Idionyx rhinoceroides
- Conservation status: Least Concern (IUCN 3.1)

Scientific classification
- Kingdom: Animalia
- Phylum: Arthropoda
- Clade: Pancrustacea
- Class: Insecta
- Order: Odonata
- Infraorder: Anisoptera
- Superfamily: Libelluloidea
- Family: Idionychidae
- Genus: Idionyx
- Species: I. rhinoceroides
- Binomial name: Idionyx rhinoceroides Fraser, 1934

= Idionyx rhinoceroides =

- Genus: Idionyx
- Species: rhinoceroides
- Authority: Fraser, 1934
- Conservation status: LC

Species of dragonfly

Idionyx rhinoceroides is a species of dragonfly in the family Idionychidae.
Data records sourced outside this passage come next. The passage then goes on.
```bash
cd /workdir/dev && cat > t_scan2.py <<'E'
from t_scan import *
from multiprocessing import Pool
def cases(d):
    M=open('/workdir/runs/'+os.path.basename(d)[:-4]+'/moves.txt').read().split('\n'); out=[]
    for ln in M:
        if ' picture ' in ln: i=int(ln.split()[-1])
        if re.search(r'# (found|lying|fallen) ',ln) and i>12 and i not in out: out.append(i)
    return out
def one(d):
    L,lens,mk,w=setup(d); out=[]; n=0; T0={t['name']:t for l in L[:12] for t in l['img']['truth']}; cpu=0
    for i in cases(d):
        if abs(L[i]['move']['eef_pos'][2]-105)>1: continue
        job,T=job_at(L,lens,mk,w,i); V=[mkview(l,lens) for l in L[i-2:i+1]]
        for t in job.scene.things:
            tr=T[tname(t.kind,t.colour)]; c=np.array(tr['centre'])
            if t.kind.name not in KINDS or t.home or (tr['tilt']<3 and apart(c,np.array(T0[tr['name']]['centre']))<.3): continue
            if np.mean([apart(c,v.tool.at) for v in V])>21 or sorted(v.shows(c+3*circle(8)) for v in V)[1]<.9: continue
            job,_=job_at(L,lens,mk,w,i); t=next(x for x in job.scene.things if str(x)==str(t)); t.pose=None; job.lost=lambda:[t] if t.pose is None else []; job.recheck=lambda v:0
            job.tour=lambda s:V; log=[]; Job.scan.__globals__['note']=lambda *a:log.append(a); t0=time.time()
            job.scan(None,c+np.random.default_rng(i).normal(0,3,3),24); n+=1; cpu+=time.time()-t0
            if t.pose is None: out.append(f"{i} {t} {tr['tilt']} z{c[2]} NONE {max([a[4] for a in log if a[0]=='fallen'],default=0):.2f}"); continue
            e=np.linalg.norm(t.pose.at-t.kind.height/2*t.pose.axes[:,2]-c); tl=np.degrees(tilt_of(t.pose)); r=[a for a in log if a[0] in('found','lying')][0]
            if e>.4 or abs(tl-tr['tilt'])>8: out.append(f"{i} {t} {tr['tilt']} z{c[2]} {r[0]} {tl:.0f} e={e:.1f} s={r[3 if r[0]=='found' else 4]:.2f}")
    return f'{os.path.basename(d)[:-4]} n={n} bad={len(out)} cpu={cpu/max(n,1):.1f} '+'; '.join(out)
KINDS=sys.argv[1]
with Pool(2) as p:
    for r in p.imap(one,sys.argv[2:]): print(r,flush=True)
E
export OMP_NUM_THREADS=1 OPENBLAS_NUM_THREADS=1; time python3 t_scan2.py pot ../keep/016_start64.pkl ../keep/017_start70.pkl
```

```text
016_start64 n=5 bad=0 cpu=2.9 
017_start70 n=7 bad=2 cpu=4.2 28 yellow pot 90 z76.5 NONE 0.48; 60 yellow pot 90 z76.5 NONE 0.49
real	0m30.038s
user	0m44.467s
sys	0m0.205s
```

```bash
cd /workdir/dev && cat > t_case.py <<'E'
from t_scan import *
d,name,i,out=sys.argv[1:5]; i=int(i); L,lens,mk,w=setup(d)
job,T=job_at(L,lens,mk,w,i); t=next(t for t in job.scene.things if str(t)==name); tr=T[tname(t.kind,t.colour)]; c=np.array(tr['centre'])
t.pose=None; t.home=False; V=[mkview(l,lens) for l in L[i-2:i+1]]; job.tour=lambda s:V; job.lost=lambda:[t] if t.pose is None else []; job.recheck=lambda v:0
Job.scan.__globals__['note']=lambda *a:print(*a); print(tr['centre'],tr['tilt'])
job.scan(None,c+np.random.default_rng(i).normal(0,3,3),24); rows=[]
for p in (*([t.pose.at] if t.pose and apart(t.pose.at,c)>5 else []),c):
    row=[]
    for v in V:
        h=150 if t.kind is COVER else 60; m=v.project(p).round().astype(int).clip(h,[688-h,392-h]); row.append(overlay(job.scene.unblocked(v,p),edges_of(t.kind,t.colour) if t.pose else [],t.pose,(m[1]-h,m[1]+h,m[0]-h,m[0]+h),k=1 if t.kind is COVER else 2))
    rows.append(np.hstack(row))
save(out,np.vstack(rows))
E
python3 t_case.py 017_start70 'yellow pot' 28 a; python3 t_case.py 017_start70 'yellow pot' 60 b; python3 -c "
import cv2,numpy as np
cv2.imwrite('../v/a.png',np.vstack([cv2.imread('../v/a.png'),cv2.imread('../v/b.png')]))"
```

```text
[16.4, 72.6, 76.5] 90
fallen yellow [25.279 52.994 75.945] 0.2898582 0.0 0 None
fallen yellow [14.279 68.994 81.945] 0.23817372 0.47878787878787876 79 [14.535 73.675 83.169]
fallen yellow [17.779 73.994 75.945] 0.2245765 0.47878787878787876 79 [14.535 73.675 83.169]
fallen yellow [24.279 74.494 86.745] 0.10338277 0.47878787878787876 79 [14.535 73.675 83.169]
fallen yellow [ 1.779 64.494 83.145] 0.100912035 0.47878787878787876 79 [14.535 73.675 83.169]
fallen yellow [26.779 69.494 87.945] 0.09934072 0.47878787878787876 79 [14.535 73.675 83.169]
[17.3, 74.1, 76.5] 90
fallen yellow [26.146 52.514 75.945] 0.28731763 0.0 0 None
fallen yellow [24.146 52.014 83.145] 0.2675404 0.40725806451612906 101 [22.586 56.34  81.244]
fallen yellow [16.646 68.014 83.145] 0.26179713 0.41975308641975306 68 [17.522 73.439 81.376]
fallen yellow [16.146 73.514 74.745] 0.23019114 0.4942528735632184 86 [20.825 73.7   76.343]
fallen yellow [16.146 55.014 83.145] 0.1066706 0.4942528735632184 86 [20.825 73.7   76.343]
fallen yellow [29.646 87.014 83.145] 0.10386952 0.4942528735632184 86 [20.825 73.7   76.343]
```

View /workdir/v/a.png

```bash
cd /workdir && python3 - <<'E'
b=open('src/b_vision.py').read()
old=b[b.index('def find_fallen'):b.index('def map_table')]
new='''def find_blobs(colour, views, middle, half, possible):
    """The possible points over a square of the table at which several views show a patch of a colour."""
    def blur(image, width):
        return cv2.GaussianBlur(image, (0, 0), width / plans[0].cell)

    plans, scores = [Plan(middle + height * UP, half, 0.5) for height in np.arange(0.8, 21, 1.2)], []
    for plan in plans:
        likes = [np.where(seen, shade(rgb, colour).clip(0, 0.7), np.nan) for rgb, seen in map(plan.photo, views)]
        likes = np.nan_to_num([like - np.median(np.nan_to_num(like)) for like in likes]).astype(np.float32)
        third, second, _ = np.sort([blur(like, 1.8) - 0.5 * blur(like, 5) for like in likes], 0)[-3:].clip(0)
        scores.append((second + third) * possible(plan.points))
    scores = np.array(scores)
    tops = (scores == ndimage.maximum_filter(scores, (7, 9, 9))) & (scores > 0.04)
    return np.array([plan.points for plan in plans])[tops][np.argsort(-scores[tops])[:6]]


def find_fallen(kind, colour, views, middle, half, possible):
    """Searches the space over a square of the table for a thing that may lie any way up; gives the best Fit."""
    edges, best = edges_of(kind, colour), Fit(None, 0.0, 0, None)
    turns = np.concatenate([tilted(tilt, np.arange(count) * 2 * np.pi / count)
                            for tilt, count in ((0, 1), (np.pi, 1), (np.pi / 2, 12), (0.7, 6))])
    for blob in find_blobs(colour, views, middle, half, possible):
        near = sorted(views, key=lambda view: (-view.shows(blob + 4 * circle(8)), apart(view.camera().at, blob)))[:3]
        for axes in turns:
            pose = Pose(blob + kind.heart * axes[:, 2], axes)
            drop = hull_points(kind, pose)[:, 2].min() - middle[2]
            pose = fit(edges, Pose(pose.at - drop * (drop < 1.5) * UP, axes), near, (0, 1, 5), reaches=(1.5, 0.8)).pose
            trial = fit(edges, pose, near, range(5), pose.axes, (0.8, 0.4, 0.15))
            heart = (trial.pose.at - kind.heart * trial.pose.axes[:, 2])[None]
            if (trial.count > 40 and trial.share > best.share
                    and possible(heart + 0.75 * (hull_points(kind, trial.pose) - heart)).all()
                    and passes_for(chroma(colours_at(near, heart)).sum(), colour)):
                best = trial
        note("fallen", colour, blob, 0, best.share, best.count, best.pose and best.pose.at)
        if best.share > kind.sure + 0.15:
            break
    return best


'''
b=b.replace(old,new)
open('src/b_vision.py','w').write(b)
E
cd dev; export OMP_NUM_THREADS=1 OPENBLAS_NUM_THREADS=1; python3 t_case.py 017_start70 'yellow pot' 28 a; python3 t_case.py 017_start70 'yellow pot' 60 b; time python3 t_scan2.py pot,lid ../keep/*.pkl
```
It is known only from a single female collected from type locality (Dhoni, Palakkad, Kerala) in the Western Ghats of India.

==Description==
It is a small dragonfly with emerald-green eyes. Its thorax is metallic emerald-green, coated with yellow hairs on dorsum. Humeral stripe is absent. There is a narrow oblique citron-yellow stripe traversing the spiracle and another bordering the lower part of metepimeron. Beneath the side is yellow, with an oblique bluish-black stripe and a triangular blackish-brown spot. Abdomen is black. The ventral borders of segments 2 and 3 are citron-yellow.

This species can be easily distinguished from all other species by the unique shape of its vesicle.